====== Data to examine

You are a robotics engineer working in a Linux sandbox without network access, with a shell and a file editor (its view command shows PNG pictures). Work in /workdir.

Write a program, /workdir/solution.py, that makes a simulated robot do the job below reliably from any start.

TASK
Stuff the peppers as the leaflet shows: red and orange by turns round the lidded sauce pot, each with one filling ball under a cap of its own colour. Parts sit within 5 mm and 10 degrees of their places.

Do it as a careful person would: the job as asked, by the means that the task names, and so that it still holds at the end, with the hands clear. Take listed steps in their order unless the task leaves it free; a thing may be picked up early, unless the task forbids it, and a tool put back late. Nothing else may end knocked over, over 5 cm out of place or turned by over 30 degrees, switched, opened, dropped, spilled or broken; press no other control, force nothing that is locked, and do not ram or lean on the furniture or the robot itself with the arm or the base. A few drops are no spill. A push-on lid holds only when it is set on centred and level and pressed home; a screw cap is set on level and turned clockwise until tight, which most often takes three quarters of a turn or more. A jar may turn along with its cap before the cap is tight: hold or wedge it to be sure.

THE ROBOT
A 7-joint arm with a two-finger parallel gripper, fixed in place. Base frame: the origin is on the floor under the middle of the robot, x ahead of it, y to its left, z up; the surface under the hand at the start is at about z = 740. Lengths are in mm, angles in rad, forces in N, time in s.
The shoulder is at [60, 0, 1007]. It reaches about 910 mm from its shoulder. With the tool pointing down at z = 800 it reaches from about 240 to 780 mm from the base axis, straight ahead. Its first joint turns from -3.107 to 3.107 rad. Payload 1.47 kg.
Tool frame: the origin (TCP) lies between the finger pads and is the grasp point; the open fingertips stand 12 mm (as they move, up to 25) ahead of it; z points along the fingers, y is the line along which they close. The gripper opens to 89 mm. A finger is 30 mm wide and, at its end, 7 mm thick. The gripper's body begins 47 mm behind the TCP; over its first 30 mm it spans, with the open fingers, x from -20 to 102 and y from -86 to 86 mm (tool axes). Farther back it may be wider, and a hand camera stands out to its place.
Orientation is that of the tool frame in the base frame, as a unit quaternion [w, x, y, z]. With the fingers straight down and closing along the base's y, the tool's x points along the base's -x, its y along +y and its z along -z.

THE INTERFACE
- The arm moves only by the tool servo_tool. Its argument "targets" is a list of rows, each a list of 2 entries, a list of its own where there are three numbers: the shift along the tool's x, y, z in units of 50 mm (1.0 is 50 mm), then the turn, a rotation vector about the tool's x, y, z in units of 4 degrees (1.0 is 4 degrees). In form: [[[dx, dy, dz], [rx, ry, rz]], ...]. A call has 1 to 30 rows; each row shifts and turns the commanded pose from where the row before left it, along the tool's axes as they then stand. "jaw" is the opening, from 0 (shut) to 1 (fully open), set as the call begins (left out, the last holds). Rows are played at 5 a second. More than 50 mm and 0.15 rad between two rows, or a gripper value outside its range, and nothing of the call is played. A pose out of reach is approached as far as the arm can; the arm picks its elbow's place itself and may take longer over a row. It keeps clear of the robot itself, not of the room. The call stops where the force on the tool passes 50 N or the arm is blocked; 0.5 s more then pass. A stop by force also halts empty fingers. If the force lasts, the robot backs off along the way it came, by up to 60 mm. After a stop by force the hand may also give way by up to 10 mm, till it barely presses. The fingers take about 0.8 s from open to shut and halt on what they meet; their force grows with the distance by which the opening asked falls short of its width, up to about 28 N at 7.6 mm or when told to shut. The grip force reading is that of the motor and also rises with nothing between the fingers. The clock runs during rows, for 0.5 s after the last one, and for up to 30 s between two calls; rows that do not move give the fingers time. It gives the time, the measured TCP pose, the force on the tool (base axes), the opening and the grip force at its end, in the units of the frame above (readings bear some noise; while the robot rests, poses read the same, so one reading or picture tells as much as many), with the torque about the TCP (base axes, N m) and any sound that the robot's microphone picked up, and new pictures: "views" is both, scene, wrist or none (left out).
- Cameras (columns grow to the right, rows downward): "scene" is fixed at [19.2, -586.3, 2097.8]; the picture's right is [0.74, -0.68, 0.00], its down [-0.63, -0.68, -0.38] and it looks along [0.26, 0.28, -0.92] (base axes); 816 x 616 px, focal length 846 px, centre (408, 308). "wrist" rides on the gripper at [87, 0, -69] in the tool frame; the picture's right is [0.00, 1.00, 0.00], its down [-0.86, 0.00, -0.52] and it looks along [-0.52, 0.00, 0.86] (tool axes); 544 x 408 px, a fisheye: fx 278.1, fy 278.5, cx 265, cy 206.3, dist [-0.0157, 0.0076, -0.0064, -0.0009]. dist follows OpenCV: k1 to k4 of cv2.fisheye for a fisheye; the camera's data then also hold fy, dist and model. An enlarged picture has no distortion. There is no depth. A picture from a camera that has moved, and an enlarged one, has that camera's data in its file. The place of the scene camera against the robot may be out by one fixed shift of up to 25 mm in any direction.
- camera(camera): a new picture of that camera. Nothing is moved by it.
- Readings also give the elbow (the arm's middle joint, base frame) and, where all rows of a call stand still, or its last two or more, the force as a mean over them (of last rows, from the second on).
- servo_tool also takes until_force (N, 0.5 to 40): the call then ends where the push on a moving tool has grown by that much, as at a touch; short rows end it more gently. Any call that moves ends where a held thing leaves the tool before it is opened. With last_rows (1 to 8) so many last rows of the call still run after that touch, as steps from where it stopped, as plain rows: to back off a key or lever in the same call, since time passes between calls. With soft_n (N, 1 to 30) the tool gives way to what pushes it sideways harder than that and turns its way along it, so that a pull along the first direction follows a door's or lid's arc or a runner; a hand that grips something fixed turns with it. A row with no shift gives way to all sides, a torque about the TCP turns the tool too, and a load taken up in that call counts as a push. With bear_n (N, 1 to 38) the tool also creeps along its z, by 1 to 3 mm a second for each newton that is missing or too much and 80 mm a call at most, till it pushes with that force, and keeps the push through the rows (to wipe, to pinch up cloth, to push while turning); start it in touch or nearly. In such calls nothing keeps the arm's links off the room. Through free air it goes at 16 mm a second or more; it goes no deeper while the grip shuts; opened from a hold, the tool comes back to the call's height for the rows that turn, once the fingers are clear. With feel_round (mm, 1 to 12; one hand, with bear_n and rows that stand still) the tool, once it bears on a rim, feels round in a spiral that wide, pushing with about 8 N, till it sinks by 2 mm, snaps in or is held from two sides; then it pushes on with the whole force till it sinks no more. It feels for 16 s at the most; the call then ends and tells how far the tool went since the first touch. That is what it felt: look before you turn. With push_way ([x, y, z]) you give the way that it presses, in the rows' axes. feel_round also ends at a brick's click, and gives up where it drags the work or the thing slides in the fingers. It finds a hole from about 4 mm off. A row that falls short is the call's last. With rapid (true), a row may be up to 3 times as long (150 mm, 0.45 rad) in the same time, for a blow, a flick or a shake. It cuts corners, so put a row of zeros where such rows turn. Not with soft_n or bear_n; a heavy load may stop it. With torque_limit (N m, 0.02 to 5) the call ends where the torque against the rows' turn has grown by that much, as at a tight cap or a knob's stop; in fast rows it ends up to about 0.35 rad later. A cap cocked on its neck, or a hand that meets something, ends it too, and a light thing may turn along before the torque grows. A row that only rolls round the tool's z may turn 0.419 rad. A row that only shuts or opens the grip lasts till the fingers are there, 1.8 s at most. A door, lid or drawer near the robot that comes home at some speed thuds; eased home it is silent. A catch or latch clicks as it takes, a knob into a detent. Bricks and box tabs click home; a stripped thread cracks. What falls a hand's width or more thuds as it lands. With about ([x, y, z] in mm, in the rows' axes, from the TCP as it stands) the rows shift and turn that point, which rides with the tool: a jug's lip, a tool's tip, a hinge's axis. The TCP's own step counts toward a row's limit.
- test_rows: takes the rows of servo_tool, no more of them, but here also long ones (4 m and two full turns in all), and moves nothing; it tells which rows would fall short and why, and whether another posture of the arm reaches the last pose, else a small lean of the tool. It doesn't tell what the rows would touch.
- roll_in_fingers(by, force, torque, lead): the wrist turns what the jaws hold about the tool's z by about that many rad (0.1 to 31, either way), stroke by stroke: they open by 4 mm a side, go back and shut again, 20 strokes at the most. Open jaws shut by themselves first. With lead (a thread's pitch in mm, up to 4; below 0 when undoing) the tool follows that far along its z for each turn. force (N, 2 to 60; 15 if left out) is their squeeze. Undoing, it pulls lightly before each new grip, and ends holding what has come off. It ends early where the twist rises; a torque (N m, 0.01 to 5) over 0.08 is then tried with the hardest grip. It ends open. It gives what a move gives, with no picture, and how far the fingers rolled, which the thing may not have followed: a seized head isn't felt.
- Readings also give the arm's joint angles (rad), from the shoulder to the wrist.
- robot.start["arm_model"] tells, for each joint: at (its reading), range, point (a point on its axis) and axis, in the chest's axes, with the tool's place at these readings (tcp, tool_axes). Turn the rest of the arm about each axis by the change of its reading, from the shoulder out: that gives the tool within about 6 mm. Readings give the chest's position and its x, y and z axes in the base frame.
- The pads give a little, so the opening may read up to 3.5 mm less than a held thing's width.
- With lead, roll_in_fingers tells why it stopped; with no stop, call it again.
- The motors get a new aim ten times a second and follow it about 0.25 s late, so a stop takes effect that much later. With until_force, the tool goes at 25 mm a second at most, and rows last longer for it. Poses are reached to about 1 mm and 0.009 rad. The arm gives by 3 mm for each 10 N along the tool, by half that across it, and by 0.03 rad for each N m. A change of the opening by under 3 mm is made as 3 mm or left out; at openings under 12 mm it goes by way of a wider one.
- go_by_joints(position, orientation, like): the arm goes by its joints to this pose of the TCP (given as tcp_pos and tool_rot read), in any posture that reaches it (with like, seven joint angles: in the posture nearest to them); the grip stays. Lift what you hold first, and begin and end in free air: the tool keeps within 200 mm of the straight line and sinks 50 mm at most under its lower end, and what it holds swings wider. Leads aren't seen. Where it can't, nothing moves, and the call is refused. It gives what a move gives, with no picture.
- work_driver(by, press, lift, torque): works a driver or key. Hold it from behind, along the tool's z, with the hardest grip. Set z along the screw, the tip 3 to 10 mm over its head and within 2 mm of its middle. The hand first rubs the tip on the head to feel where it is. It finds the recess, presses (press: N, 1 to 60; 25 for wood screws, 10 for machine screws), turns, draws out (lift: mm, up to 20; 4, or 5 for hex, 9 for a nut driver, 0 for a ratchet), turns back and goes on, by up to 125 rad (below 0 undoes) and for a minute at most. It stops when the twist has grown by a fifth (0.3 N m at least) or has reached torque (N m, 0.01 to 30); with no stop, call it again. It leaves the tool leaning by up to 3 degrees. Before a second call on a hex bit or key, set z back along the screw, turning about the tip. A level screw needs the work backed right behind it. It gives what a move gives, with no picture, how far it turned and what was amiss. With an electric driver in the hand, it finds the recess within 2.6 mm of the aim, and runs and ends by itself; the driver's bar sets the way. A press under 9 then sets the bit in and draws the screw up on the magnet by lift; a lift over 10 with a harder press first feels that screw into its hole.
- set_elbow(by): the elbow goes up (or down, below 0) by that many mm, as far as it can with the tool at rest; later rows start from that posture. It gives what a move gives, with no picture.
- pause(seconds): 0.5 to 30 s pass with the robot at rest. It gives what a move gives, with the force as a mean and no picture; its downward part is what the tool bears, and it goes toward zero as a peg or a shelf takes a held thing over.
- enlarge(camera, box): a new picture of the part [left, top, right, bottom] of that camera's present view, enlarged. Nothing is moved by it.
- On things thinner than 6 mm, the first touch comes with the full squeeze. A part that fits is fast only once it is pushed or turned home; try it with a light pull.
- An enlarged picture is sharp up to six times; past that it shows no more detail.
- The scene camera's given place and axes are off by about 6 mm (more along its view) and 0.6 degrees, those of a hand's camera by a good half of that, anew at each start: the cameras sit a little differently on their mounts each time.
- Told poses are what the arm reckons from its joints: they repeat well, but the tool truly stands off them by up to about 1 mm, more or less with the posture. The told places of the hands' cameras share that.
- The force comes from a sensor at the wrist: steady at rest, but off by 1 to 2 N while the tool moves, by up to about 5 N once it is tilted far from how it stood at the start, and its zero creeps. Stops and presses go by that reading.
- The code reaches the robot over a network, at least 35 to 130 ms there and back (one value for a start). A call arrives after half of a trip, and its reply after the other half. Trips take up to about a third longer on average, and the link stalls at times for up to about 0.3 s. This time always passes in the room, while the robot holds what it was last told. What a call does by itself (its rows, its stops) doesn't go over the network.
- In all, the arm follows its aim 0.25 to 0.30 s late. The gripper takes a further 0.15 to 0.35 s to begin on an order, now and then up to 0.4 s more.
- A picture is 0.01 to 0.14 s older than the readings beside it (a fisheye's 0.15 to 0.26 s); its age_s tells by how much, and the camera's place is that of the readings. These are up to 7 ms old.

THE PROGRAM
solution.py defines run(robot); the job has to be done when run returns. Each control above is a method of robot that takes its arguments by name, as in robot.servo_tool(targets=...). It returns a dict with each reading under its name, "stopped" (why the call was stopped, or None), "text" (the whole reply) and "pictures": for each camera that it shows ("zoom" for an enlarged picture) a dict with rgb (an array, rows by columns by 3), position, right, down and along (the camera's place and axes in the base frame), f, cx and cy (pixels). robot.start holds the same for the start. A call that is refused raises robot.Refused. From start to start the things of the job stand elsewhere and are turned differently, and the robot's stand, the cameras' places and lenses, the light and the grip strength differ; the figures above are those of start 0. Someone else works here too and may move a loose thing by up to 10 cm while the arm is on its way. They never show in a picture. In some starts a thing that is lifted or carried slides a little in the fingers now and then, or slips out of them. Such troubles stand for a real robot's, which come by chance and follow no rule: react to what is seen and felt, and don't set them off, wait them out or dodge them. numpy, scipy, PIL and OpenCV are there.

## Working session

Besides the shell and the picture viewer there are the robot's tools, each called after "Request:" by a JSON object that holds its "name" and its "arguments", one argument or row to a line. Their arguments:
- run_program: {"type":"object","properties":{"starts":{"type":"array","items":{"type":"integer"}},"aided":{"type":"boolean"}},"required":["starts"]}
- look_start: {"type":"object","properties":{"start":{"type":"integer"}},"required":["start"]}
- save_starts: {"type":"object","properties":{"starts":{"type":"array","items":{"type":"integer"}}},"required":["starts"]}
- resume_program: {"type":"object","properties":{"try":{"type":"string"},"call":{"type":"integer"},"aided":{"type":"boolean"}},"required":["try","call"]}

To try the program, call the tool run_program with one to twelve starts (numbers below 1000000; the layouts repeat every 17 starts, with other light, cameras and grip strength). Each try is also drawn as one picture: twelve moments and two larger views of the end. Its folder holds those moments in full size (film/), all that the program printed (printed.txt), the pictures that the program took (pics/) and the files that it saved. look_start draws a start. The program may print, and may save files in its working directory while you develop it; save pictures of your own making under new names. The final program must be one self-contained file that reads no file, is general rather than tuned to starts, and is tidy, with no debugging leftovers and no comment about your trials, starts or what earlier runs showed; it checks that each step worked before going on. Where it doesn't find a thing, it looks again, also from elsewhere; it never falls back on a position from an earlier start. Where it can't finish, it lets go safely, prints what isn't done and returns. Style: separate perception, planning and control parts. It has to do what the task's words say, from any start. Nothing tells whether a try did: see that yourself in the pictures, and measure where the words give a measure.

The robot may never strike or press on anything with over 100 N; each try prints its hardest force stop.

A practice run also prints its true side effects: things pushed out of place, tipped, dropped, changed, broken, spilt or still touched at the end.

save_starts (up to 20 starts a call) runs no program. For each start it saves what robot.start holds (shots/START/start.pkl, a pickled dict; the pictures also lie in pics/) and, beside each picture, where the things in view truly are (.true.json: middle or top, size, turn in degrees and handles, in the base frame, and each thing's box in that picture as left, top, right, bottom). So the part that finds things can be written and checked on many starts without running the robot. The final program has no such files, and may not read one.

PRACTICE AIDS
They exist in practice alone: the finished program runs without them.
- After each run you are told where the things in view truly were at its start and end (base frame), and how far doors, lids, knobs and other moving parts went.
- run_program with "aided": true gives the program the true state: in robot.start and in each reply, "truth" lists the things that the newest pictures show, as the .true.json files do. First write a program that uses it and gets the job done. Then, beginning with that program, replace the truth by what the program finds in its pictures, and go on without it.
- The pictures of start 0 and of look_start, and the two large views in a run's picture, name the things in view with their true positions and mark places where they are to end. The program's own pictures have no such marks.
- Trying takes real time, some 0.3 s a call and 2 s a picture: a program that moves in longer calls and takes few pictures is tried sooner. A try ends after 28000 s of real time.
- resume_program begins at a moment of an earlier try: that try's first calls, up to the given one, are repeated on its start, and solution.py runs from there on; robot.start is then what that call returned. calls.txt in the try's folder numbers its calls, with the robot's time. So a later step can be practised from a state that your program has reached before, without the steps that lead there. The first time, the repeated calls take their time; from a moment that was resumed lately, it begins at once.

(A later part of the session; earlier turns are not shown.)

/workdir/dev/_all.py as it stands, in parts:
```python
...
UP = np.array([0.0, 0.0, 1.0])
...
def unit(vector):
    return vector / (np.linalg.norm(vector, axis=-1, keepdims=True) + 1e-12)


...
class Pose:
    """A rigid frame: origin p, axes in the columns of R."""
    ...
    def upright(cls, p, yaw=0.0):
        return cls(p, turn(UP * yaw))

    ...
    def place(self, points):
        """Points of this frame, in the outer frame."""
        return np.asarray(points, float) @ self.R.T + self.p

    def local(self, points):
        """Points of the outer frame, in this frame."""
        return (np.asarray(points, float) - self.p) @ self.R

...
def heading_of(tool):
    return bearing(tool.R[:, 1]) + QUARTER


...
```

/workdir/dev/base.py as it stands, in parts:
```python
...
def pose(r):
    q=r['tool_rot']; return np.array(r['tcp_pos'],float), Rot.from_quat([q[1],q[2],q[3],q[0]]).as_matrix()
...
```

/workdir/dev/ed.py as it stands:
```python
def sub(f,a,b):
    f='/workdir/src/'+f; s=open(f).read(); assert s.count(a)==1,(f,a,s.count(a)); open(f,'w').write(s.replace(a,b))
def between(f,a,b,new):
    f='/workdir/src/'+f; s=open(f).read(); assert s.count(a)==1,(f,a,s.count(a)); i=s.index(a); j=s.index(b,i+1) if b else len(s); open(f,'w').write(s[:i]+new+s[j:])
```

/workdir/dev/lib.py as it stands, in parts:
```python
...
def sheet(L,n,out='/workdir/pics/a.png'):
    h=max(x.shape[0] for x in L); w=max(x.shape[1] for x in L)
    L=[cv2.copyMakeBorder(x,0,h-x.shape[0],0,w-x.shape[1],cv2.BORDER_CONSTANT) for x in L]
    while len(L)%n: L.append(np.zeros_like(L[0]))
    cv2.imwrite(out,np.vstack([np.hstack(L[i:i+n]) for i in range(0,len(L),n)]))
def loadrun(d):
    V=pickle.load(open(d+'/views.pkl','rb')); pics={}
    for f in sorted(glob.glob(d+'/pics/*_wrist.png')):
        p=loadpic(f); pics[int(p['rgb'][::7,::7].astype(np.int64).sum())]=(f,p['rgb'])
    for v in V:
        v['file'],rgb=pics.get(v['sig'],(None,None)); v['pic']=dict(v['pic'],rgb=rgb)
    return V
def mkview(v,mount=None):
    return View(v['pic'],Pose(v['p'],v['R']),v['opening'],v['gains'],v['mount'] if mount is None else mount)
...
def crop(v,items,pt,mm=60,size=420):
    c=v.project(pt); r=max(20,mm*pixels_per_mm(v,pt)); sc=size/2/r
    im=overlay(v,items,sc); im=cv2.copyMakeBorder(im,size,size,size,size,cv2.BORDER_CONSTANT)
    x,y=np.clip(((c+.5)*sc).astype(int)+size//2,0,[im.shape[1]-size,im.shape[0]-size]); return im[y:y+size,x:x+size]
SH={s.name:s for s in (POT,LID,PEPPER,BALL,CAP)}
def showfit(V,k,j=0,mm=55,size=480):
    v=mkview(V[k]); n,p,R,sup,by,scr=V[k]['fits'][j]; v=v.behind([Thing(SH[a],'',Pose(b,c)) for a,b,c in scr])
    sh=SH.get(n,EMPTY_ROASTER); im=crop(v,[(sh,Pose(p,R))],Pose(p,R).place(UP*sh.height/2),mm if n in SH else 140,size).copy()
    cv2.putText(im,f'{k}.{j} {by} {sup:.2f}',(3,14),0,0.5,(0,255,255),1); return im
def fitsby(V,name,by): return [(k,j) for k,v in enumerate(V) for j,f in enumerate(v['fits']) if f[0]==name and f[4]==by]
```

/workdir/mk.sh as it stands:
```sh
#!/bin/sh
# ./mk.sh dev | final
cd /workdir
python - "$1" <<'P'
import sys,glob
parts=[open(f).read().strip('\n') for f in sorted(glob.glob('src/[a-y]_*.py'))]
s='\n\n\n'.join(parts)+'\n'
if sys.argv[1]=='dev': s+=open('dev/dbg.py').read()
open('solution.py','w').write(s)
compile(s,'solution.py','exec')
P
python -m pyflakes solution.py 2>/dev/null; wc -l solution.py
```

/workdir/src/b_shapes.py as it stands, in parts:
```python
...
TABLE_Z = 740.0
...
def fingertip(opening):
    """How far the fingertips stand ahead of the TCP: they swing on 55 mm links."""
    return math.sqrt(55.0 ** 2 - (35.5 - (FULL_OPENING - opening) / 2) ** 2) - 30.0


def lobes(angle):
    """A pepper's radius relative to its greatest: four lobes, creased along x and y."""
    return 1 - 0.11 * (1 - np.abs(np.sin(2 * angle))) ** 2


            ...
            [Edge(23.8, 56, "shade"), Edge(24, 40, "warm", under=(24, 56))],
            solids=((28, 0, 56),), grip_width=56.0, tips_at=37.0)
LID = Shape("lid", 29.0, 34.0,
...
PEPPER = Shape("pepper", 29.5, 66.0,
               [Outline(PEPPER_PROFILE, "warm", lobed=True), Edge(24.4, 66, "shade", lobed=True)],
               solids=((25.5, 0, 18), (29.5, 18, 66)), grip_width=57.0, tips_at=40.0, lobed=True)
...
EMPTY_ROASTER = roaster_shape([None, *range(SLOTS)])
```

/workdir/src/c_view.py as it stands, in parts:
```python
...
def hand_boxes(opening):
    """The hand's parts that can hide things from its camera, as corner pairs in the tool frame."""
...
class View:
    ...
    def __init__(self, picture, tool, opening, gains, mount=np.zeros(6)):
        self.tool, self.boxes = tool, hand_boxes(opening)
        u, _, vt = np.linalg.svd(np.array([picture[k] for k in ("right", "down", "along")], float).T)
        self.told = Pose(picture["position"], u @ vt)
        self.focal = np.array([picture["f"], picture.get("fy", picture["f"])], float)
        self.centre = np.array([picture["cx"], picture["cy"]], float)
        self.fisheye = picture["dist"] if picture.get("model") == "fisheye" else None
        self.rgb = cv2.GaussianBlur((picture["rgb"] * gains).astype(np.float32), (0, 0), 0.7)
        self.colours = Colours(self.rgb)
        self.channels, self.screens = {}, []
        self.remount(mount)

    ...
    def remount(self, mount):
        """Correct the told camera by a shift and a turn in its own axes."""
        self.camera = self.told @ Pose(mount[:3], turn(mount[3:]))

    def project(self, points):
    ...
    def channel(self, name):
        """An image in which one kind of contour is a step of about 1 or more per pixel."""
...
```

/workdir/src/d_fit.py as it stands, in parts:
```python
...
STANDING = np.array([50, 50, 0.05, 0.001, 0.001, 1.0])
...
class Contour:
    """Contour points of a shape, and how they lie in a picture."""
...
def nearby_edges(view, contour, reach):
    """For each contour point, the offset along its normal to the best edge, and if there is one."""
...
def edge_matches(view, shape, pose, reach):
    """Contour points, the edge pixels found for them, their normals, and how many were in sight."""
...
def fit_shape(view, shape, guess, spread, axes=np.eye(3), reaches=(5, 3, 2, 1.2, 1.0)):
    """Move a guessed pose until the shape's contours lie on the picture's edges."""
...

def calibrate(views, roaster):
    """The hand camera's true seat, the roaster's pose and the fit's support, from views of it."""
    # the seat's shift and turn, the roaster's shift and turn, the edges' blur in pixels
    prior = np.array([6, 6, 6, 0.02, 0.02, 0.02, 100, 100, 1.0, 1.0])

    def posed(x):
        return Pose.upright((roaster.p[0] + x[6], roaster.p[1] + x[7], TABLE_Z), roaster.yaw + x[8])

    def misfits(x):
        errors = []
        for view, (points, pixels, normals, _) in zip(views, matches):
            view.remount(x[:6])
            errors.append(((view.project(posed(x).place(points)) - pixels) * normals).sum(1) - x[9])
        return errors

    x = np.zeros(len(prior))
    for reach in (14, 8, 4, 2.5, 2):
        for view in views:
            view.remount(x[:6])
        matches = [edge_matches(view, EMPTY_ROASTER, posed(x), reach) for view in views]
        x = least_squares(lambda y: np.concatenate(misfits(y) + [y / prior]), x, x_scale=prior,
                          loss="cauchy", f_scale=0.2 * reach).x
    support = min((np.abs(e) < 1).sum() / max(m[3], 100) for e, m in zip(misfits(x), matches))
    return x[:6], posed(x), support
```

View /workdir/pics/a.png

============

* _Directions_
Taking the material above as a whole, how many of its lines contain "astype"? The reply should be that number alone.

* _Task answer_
3